À Marseille, de nombreux policiers se mettent en arrêt maladie pour protester contre l'incarcération d'un de leurs collègues


La police a tort mais vive la police!
Le directeur de la police nationale Frédéric Veaux est critiqué par la gauche pour avoir affirmé, dans "Le Parisien", qu'un policier mis en cause ne devrait pas être placé en détention avant son procès © STEPHANE DUPRAT/SIPA

Même l’habituellement placide Laurent Nuñez soutient la bronca des gardiens de la paix, après la mise en détention provisoire de l’un des quatre policiers marseillais suspectés d’avoir roué de coups un jeune de 21 ans, dans la nuit du 1er au 2 juillet. Comme Frédéric Veaux, directeur de la police nationale, le préfet de police de Paris estime qu’« un policier n’a pas sa place en prison » avant un procès. Les élus Nupes, bien sûr, avancent que la police entend se placer «au-dessus des lois». Analyse.


Le président de la République, depuis Nouméa, répondra certainement à 13 heures à une question sur la colère de la police. Je devine déjà ce qu’il va dire et ce sera à nouveau un « en même temps » qui ne satisfera personne. Frédéric Veaux, directeur général de la police nationale, approuvé par Laurent Nuñez, a affirmé que « de façon générale, [il] considère qu’avant un éventuel procès, un policier n’a pas sa place en prison, même s’il a pu commettre des fautes ou des erreurs graves dans le cadre de son travail ». Ce propos qui émane d’un très haut fonctionnaire – celui-là même qui pourtant avait contribué à la dangereuse banalisation de la police judiciaire -a été proféré à la suite de la détention provisoire d’un policier de la BAC à Marseille, trois autres de ses collègues également mis en examen ayant été laissés en liberté par le magistrat instructeur contrairement aux réquisitions du Parquet. Il est évident que cette protestation totalement inédite fait suite à l’émoi suscité, après la mort de Nahel, par l’incarcération du fonctionnaire de police mis en examen pour homicide volontaire.

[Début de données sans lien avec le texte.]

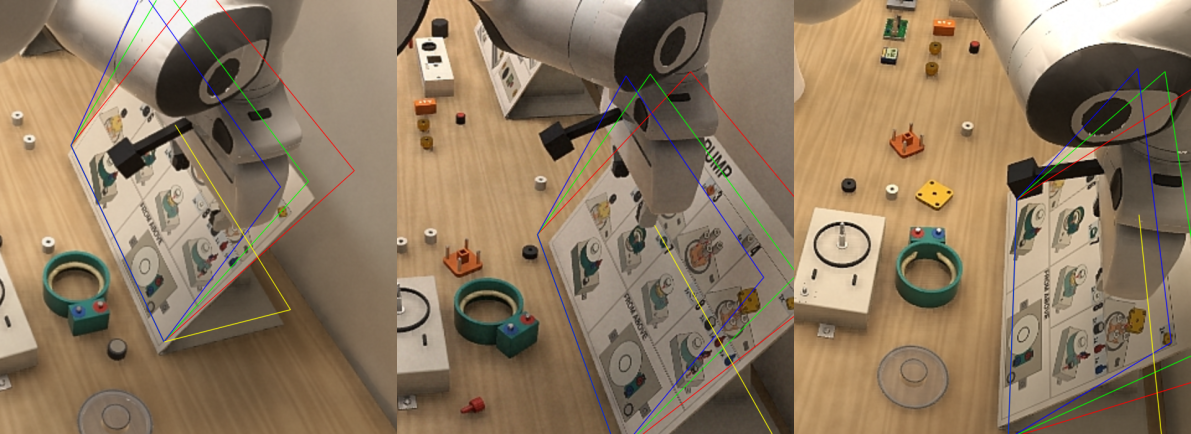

Notre état de droit permet bien de mettre en détention provisoire en fonctionnaire de police

Immédiatement, Frédéric Veaux, et Laurent Nuñez ont tort : rien, en effet, dans notre état de droit, et selon les règles de notre procédure pénale, n’interdit de placer en détention provisoire un fonctionnaire de police mis en examen pour des délits ou des crimes dès lors que un ou plusieurs critères sont réunis pour la justifier. Et il ne serait pas sain d’aboutir à ce que Frédéric Veaux suggère : l’usage de la force légitime par la police est parfois – si rarement – totalement dévoyé au point de pouvoir être qualifié de violence illégitime et donc d’autoriser une détention provisoire. Suivre cette pente serait substituer une justice d’exception à celle qui doit avoir cours dans une démocratie. Il n’est pas nécessaire d’enfourcher les grands chevaux de la stigmatisation, comme le syndicat de la magistrature qui a toujours détesté la police, ni de juger ces réactions « gravissimes » pour faire valoir son point de vue.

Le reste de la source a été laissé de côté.